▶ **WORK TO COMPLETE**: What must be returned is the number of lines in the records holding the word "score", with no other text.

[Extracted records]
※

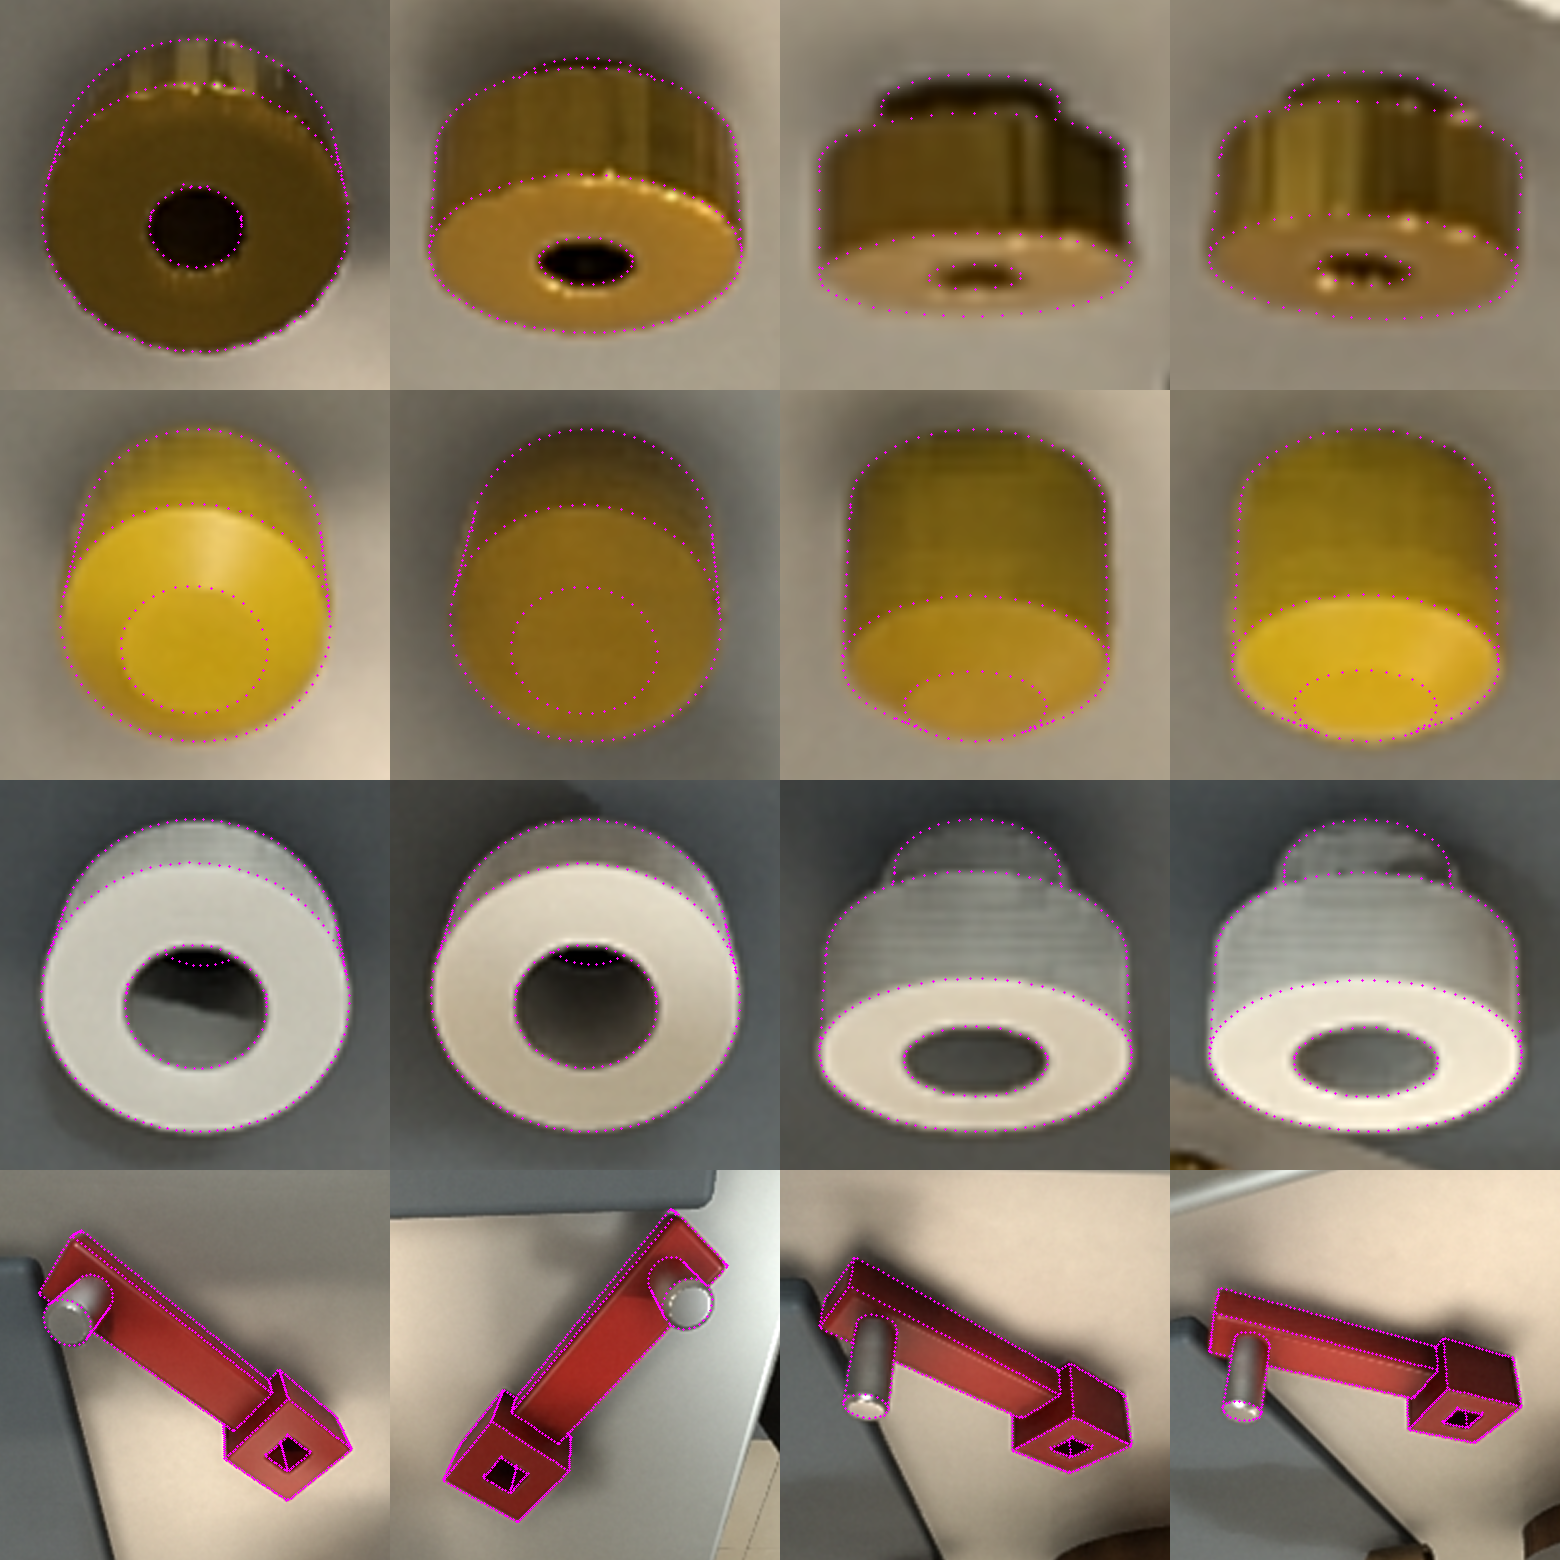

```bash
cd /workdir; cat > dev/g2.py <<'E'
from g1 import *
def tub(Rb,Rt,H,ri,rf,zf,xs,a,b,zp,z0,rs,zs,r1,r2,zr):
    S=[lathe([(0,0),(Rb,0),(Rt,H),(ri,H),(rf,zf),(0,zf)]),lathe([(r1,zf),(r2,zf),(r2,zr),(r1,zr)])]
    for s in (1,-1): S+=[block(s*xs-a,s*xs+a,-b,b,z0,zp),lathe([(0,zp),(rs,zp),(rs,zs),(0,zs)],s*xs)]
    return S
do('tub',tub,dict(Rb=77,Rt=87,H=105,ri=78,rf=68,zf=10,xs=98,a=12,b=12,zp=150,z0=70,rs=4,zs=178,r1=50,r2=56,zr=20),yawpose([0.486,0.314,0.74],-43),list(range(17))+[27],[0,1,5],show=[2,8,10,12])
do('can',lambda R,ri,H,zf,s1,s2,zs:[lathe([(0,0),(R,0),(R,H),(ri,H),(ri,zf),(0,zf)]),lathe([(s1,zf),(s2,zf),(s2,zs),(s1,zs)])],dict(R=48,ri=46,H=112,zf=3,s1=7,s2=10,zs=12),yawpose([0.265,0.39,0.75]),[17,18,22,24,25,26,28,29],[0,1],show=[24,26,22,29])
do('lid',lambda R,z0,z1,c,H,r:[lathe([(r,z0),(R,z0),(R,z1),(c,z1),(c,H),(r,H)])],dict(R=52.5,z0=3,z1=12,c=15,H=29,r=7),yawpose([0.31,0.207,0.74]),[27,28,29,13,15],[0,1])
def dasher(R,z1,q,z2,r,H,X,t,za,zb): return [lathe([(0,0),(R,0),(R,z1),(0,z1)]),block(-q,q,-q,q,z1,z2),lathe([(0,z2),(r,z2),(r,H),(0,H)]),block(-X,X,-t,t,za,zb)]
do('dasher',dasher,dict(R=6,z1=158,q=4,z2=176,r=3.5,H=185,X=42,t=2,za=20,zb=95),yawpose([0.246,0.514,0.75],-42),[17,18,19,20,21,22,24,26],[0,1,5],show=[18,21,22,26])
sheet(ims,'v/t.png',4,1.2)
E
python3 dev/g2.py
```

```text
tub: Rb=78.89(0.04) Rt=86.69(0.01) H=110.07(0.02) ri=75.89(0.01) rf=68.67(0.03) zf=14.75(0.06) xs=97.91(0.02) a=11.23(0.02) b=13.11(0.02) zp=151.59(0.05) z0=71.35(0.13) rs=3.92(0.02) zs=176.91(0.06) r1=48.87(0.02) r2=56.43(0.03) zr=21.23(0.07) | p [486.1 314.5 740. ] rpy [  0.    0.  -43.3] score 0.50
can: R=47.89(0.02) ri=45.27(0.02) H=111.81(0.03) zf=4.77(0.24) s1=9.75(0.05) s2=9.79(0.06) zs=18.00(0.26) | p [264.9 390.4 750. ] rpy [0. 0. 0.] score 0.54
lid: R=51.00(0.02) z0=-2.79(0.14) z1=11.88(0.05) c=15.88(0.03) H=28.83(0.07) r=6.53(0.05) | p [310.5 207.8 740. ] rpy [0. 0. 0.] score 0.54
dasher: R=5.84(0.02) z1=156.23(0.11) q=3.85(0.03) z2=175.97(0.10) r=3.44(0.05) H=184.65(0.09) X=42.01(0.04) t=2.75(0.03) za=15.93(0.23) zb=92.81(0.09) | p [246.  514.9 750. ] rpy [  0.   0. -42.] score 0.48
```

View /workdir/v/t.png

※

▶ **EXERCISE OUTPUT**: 4